Entre tanto altibajo, me he dado cuenta de que todos hemos integrado una especie de repertorio de estrategias de distracción, como aquel que quiere entretener a un bebé jugando al cucú. Mi favorita y creo que la más efectiva es la de las palmas: chocamos las palmas de las manos. No recuerdo cuándo empezamos a hacerlo. Creo que un día hace mucho le dije «¡Choca!» y puse las manos frente a ella. Y lo entendió, qué curioso. Y sigue entendiéndolo, más curioso aún. Lo que más le gusta, creo, es hacer ruido y dar fuerte. Incluso aunque esté muy enfadada, cuando chocamos, suele reírse y seguimos un rato. Le gusta y a mí también porque es una de escasas maneras que tengo ya para interaccionar con ella. Es más, me encanta que cuando está muy enfurruñada e intento chocar con ella, me diga que no tiene ganas o me rechace. Por eso, sigo haciéndolo ya que si, además, nos atenemos a los objetivos terapéuticos, chocar las manos favorece la coordinación de movimientos y la psicomotricidad, ¡ea! Y otro punto positivo es que prácticamente se puede aplicar en cualquier momento, situación o drama. No necesita ni preparación ni contexto.

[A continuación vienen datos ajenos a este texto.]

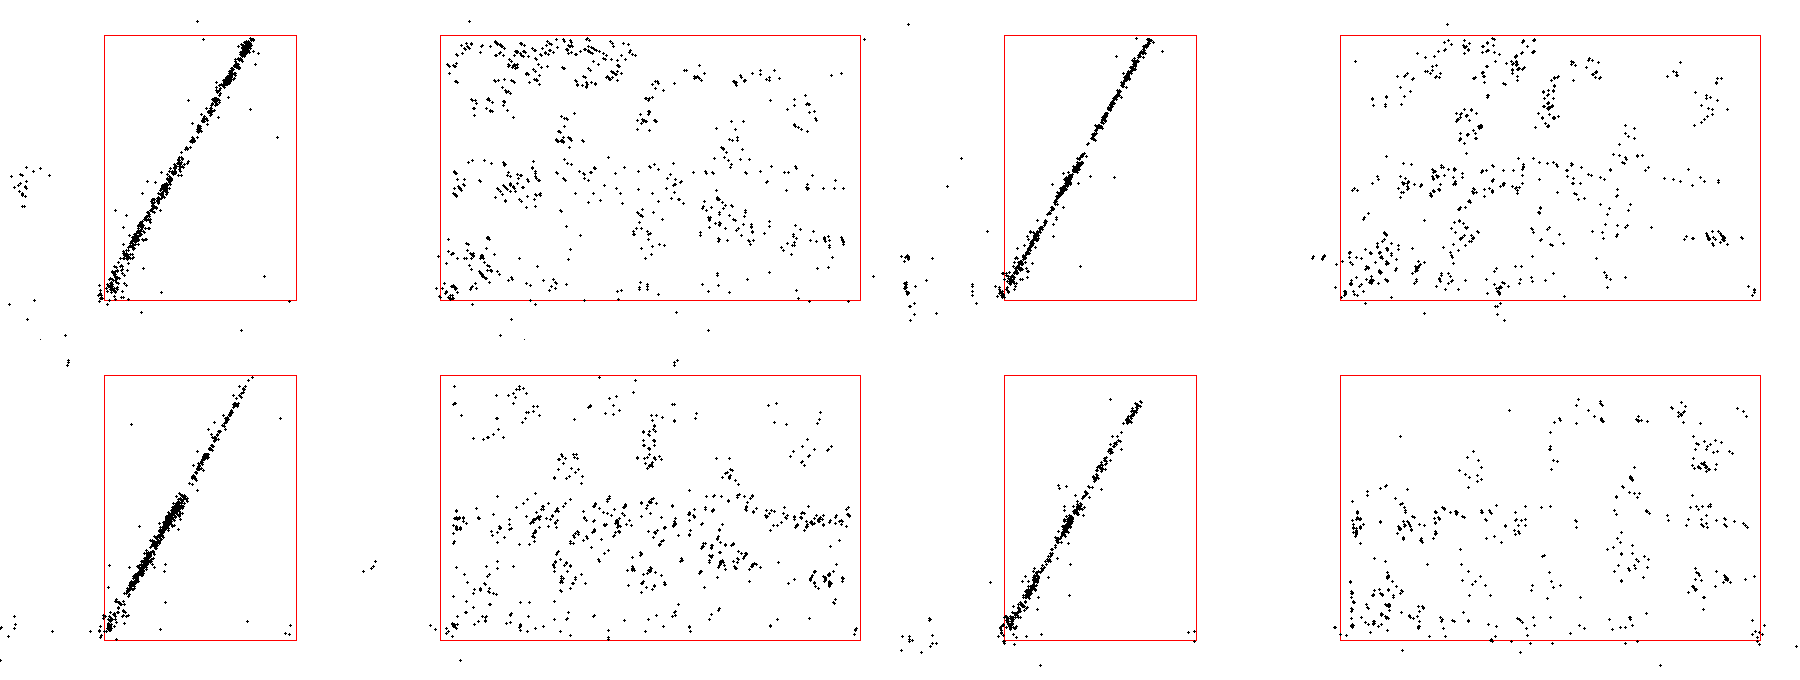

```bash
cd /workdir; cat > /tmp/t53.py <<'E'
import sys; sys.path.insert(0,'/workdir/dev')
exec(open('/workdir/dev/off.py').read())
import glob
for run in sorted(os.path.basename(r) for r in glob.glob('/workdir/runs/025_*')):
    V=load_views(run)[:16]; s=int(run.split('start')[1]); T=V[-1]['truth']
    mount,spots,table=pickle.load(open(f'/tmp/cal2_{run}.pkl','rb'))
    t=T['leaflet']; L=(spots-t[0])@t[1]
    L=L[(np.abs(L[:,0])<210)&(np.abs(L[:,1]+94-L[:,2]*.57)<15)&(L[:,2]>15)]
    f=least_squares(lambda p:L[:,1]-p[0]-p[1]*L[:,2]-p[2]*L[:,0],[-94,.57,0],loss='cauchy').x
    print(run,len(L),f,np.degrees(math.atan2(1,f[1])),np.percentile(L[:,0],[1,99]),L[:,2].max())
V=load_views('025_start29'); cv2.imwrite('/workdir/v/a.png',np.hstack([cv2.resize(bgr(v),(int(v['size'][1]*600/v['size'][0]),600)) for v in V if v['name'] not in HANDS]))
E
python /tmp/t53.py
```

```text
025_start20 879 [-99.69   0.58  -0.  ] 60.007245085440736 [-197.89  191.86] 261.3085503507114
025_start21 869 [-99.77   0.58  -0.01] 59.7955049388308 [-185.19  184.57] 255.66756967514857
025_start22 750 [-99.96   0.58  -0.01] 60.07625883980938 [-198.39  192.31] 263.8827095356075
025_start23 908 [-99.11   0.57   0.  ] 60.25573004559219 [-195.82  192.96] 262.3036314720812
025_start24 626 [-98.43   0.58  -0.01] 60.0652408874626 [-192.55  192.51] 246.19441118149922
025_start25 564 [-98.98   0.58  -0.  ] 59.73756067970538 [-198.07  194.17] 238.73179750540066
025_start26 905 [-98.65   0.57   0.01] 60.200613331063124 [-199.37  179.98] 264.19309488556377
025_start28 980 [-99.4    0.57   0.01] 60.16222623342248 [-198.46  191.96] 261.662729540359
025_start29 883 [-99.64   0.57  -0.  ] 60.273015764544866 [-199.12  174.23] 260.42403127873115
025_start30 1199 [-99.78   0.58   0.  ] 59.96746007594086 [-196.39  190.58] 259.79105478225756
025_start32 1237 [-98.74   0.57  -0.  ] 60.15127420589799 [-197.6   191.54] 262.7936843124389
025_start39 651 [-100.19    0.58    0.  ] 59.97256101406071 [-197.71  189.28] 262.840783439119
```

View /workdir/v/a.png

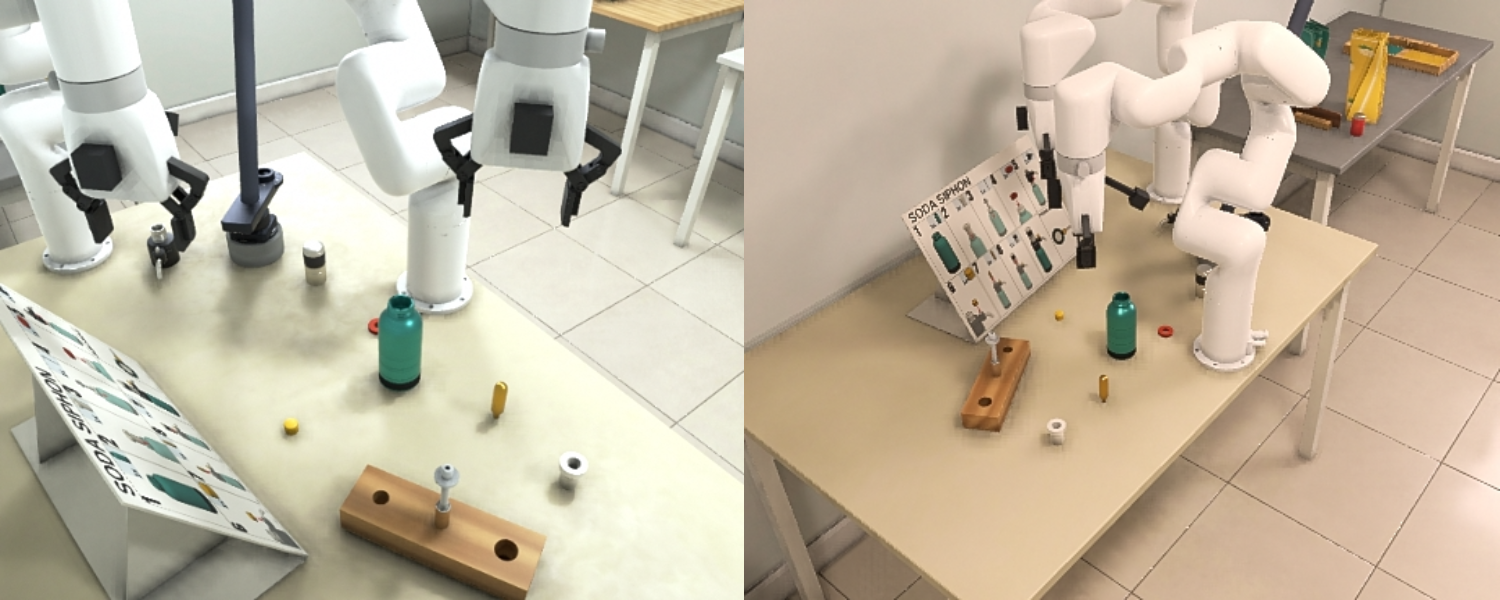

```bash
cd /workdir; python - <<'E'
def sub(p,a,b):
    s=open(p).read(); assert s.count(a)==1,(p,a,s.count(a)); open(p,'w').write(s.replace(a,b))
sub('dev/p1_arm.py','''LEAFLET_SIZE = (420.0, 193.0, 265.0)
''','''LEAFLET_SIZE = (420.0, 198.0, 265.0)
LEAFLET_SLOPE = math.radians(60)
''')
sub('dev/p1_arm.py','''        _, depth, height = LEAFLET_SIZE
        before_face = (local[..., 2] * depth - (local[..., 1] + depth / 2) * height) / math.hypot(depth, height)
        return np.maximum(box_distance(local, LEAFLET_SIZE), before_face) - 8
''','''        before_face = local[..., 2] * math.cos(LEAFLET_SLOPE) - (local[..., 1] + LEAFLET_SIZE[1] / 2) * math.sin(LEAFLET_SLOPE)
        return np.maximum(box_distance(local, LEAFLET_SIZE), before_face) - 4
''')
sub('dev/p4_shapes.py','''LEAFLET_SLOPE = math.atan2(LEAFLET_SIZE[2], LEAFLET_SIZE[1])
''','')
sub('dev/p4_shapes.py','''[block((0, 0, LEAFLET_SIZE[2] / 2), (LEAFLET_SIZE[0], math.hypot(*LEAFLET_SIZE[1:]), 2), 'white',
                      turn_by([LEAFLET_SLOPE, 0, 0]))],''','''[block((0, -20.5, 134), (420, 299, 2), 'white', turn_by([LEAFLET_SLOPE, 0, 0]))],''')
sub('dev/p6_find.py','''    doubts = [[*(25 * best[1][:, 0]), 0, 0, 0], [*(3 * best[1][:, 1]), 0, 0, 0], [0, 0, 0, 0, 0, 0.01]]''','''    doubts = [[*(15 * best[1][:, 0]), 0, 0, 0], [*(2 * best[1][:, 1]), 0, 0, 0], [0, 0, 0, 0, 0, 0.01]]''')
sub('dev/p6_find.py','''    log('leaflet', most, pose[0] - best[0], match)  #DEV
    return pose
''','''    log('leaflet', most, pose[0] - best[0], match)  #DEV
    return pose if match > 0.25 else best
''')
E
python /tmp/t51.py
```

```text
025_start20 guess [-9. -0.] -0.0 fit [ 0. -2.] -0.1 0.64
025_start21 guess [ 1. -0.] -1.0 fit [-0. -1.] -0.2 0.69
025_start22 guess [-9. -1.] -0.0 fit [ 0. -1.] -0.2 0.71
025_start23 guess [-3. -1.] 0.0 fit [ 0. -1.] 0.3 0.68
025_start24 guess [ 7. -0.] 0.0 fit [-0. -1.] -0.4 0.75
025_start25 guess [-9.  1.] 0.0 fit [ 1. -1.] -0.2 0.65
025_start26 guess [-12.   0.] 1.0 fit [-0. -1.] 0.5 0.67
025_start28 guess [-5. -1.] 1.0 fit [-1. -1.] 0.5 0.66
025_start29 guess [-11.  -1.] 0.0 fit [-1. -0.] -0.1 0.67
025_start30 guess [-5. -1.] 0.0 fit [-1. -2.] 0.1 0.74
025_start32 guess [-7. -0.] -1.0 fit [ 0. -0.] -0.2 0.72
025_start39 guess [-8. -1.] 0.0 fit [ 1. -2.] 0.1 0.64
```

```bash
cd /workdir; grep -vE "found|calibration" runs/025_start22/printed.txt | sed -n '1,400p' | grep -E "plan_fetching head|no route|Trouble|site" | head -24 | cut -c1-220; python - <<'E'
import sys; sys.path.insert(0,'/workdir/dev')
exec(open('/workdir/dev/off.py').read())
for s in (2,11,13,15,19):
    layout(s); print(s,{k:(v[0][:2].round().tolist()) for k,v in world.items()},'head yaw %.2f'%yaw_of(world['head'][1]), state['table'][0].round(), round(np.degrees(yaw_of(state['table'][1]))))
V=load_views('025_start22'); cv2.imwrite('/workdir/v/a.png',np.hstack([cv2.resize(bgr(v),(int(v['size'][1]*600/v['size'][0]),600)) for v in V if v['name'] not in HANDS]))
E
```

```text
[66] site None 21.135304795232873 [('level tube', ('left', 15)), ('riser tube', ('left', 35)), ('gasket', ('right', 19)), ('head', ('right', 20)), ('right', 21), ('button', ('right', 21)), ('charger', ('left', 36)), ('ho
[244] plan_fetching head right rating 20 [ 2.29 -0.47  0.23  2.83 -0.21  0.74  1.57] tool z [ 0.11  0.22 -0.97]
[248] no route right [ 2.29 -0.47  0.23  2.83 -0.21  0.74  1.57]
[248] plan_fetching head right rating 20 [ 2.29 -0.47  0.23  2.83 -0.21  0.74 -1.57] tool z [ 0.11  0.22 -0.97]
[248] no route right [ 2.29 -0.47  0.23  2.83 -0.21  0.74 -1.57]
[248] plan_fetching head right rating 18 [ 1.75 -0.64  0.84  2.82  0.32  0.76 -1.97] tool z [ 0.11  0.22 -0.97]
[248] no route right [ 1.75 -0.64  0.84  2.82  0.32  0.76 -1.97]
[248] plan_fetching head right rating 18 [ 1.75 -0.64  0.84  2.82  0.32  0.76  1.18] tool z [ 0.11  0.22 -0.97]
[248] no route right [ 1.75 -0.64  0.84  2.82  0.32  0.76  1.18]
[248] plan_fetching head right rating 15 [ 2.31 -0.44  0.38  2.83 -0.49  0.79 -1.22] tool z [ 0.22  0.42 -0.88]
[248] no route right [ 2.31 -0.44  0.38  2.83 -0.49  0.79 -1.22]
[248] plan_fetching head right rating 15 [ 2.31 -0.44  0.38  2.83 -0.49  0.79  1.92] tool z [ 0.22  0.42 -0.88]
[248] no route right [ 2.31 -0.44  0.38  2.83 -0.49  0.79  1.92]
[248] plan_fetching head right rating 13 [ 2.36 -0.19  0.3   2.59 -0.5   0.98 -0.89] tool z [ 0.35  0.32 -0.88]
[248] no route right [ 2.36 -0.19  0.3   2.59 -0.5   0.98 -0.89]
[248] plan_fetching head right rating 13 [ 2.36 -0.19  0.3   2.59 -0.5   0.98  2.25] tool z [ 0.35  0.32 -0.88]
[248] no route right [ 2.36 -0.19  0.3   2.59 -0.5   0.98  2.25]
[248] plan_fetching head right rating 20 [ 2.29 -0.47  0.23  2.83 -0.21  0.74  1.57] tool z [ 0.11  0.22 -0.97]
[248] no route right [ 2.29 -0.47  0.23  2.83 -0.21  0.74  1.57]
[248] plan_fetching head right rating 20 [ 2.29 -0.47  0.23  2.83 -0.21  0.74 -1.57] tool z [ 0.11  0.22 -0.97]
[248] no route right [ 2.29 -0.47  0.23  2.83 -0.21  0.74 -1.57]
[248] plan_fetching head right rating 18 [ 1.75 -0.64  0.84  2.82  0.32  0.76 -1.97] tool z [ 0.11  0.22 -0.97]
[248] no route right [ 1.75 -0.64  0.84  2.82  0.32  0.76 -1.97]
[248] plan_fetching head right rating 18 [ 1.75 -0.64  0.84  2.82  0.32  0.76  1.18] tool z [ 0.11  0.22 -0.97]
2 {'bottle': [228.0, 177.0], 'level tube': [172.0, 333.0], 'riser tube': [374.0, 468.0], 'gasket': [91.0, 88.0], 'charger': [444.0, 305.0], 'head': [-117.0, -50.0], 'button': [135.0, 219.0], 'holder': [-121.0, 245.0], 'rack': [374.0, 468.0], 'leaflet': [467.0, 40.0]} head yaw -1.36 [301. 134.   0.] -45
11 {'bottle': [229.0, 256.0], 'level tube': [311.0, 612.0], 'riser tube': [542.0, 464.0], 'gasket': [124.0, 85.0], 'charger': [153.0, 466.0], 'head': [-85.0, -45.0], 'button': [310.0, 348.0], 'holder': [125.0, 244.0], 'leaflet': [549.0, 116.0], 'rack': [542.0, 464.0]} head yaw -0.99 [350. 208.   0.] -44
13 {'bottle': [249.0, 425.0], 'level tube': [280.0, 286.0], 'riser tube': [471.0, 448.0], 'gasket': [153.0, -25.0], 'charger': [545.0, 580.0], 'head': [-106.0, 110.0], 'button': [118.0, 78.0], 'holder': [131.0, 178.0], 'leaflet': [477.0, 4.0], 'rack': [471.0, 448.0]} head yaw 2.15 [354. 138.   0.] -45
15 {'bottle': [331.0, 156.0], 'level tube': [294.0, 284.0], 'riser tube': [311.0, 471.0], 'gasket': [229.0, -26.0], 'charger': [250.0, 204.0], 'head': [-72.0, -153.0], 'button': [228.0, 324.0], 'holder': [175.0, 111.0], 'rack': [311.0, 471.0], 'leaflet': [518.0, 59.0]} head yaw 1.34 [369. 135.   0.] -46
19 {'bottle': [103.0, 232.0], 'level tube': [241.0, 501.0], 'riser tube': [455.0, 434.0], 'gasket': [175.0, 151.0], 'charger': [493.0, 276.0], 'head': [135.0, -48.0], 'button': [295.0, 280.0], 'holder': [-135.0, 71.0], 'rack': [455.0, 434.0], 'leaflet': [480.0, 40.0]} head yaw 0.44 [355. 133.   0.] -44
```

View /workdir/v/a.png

Ahora bien, como os comentaba, también ocurre que, sin previo aviso, te (me refiero a mí) llega ese momento de bajón en el que la tristeza se apodera de ti. No la de tu vida personal, si es que puede existir una vida personal dadas las circunstancias. No, me refiero a cuando te das cuenta de lo que está ocurriendo,  a cuando te paras a pensar. A veces, tengo miedo de olvidarme de cómo era mi madre antes de esta mierda. En esos momentos, intento recordar alguna historia del pasado, alguna frase suya, algún gesto y, aunque me pongo terriblemente triste, me distraigo unos segundos, sonrío y lloro y me convenzo a mí misma de que nunca la olvidaré. Así es. Sin embargo, no me puedo permitir prolongar este tipo de pensamientos porque podría ser que no saliera del hoyo de pena en el que me meto, así que una  vez que estoy segura de que el recuerdo de mi madre no se irá así como así, pienso en alguna cosa graciosa que haya vivido con ella últimamente y no dejo pasar mucho tiempo en esas diatribas para ponerme a hacer algo o pensar en algo práctico y urgente como escribir una entrada en el blog.

Pues bien, este ha sido un pequeño resumen de lo que es la montaña rusa, qué digo, el parque de atracciones en el que resido permanentemente. Ahora ya sabéis el secreto para sobrevivir o, al menos, malvivir en él: la eterna búsqueda de estrategias de distracción para el enfermo y para vosotros mismos.